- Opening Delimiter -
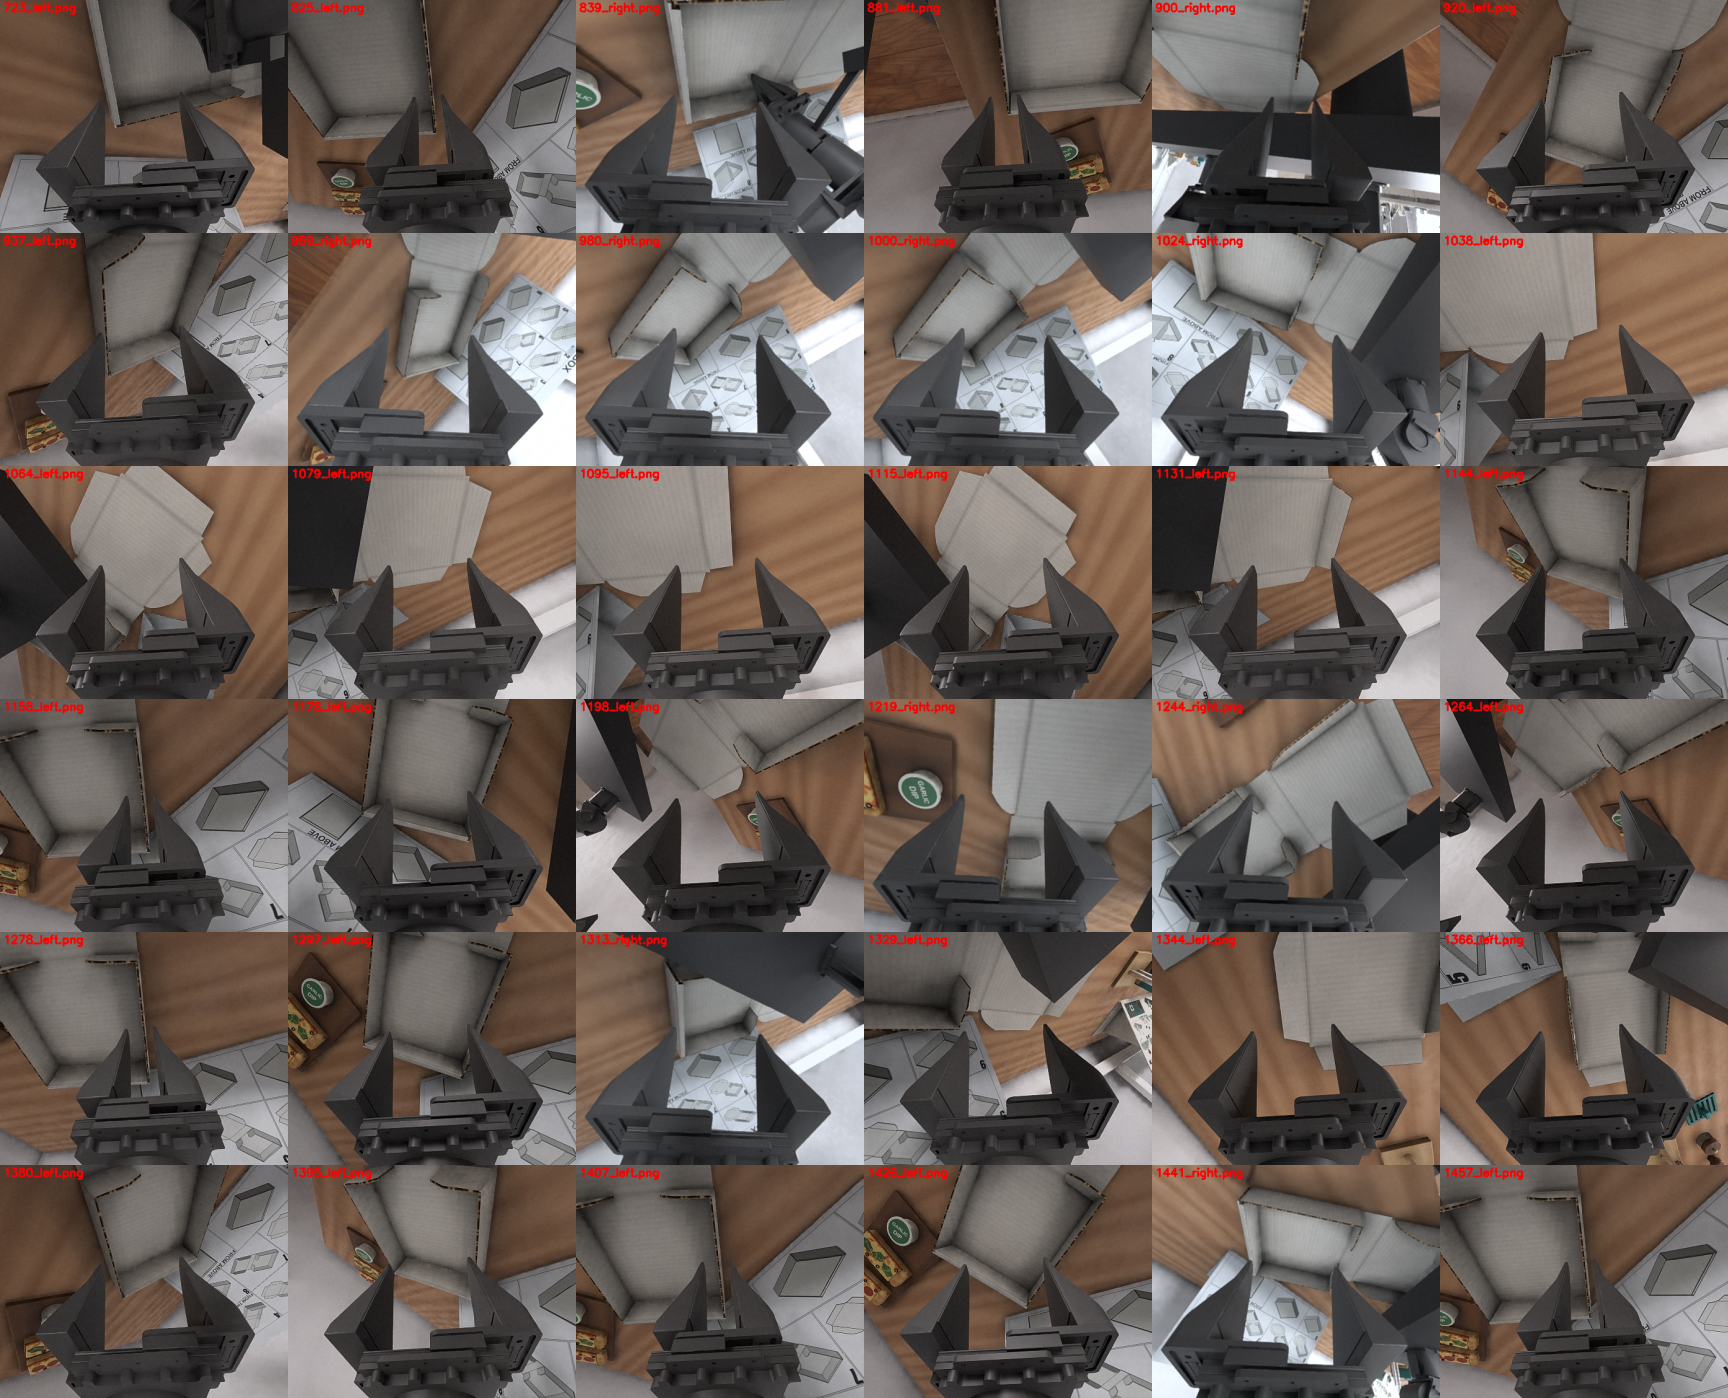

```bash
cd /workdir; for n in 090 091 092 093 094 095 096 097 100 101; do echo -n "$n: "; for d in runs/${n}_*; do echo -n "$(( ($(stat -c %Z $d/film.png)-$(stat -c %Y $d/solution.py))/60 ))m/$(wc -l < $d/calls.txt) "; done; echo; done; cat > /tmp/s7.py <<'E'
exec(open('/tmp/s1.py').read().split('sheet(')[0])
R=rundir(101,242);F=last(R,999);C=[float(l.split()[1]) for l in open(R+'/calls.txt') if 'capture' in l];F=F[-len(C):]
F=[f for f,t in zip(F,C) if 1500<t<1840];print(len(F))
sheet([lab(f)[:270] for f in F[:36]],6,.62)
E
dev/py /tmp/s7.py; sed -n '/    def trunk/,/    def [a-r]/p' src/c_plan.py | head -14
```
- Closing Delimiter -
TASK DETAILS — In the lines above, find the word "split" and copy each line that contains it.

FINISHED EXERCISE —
exec(open('/tmp/s1.py').read().split('sheet(')[0])
R=rundir(101,242);F=last(R,999);C=[float(l.split()[1]) for l in open(R+'/calls.txt') if 'capture' in l];F=F[-len(C):]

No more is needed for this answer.